Aristote, philosophe des managers?
Est-il préférable d’être un manager habile ou éthique? Si Aristote s’était vraiment intéressé à la vie économique, il aurait certainement pu dire qu’un “bon chef d’entreprise est forcément éthique!” Dans son dernier livre, Pierre d’Elbée, consultant et philosophe français, nous invite à un bond de 25 siècles en arrière… pour faire plus de place au sens et à l’humain dans la vie de l’entreprise.
Pierre d’Elbée se situe à la croisée entre la réflexion et l’action, la philosophie et le management. Docteur en philosophie et consultant en entreprise, le directeur de l’IPHAE (structure qui propose aux managers un coaching fondé sur une approche philosophique) vient de publier le livre Aristote, 10 clés pour repenser le management. Il déteste les recettes toutes faites. Il présente donc cet ouvrage comme une “anti-boîte à outils”.
Sortir du cynisme
“La sagesse aristotélicienne donne des axes permettant de mieux penser et vivre le management, explique-t-il. L’idée de ce livre est d’aller puiser dans le patrimoine d’Aristote une pensée pratique et non spéculative.” Autrement dit, suivre la pensée d’Aristote, c’est passer à la pratique sincère et sortir des bonnes intentions ou d’une spéculation purement marketing. “Je rencontre très souvent l’idée cynique selon laquelle il faut être éthique parce que ça rapporte. Dans certaines entreprises, il y a un tel décalage entre le discours prôné et la réalité que les gens sont complètement schizophrènes.” Avec Aristote, pas question de faire “comme si” on est éthique, mais il faut l’être réellement.
Je rencontre très souvent l’idée cynique selon laquelle il faut être éthique parce que ça rapporte.” pierre d’elbée
Le livre de Pierre d’Elbée connecte une dizaine de concepts de la pensée d’Aristote au monde de l’entreprise, et celui du management en particulier: la faculté d’étonnement, l’amitié, la vision, l’anthropologie, le désir, le bonheur, les émotions, le courage, la justice et la prudence. Avec comme fil d’ariane: l’éthique et la recherche de sens.
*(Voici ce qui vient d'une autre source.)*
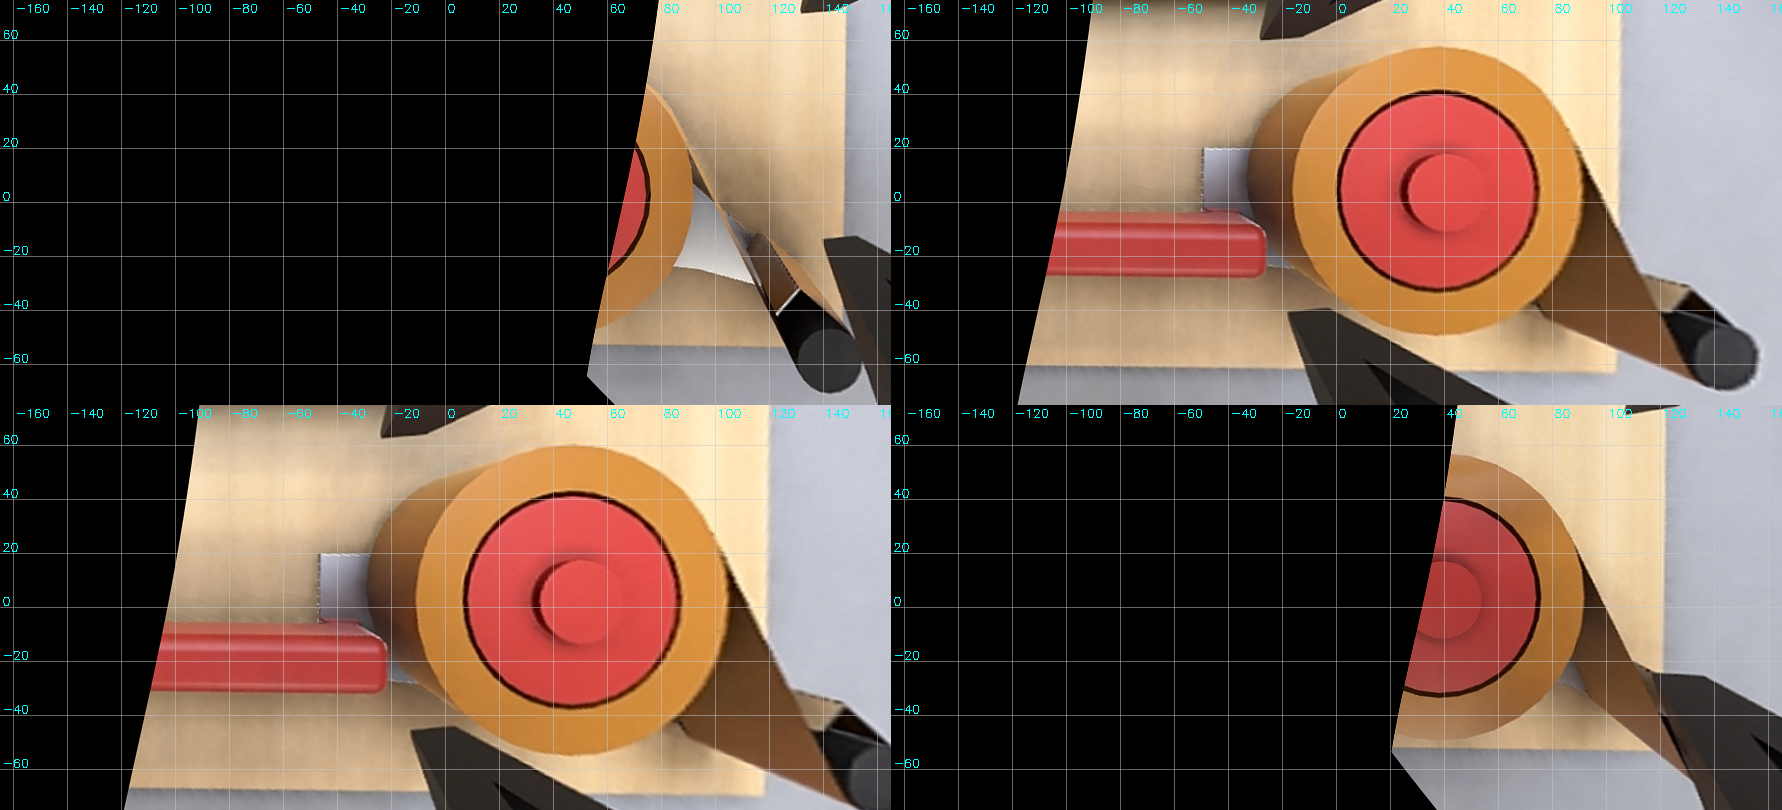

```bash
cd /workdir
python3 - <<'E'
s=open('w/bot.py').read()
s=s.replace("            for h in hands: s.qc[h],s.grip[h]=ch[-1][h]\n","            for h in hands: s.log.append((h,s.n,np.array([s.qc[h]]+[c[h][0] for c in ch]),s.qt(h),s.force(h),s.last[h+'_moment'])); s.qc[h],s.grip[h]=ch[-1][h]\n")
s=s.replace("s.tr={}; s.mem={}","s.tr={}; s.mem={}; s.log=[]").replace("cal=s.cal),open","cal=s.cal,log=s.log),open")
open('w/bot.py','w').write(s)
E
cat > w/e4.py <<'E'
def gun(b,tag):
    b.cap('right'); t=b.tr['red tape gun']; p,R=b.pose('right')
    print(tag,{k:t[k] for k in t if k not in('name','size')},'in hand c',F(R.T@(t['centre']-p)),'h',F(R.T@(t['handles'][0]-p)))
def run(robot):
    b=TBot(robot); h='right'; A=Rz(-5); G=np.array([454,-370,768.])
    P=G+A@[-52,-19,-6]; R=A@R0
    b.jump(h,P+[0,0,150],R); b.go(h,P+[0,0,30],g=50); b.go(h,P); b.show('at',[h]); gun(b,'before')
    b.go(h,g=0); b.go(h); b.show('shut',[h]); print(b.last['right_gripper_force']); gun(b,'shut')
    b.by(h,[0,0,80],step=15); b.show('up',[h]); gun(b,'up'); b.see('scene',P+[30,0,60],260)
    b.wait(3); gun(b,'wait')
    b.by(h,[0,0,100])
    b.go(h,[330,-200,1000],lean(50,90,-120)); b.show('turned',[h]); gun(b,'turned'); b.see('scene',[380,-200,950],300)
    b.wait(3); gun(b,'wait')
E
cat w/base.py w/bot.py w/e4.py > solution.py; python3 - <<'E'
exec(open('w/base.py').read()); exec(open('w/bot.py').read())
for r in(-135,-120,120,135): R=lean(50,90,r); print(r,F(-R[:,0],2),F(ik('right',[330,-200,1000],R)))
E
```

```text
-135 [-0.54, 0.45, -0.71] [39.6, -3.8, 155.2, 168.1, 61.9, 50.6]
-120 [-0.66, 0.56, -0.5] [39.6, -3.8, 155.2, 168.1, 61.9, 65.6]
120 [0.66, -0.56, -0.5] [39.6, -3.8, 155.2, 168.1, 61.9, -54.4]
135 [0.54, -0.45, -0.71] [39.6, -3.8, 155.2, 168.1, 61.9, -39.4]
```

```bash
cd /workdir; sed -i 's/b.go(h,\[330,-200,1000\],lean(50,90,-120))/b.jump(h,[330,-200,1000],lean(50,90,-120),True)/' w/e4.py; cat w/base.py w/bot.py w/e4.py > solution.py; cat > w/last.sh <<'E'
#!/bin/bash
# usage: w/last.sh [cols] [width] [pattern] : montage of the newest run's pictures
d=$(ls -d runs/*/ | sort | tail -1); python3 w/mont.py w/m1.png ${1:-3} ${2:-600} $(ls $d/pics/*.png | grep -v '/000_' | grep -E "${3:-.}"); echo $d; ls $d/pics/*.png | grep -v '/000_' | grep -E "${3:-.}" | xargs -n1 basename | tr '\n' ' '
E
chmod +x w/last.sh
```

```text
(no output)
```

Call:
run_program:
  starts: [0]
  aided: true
“Une entreprise, ce n’est pas faire les choses correctement, mais faire quelque chose de grand, s’exclame Pierre d’Elbée. Pour Aristote, la véritable efficacité d’une entreprise est celle qui non seulement réussit à produire mais parvient aussi à faire en sorte que les gens qui produisent s’accomplissent. Ceux-ci ont besoin de sens, de sentir qu’ils font quelque chose d’utile, pour être heureux dans leur activité professionnelle.”
Réflechir… un luxe?
Mais pour prendre conscience de tout cela, encore faut-il que les collaborateurs et les managers puissent avoir le temps de la réflexion. “Une pensée sans action est stérile. Une action sans pensée est aveugle, affirme Pierre d’Elbée. Il y a un moment où l’expérience de la réussite a besoin qu’on s’arrête. D’abord pour prendre conscience de cette réussite, et puis pour pouvoir comprendre ce qui, à travers ce que l’on vit, nous rend profondément heureux. Car le projet de la philosophie n’est pas de bien penser, mais de bien vivre!” Ce temps de réflexion peut sonner, pour notre monde mobilisé autour de la course à la performance, comme une idée à contre- courant, voire ringarde. “Mais refuser de penser ses pratiques, c’est nier qu’on ait besoin de sens ou affirmer qu’il est purement et simplement impossible de le découvrir.”
Pierre d’Elbée, Aristote, 10 clés pour repenser le management, Editions Mardaga, 224 pages, 19,90 euros.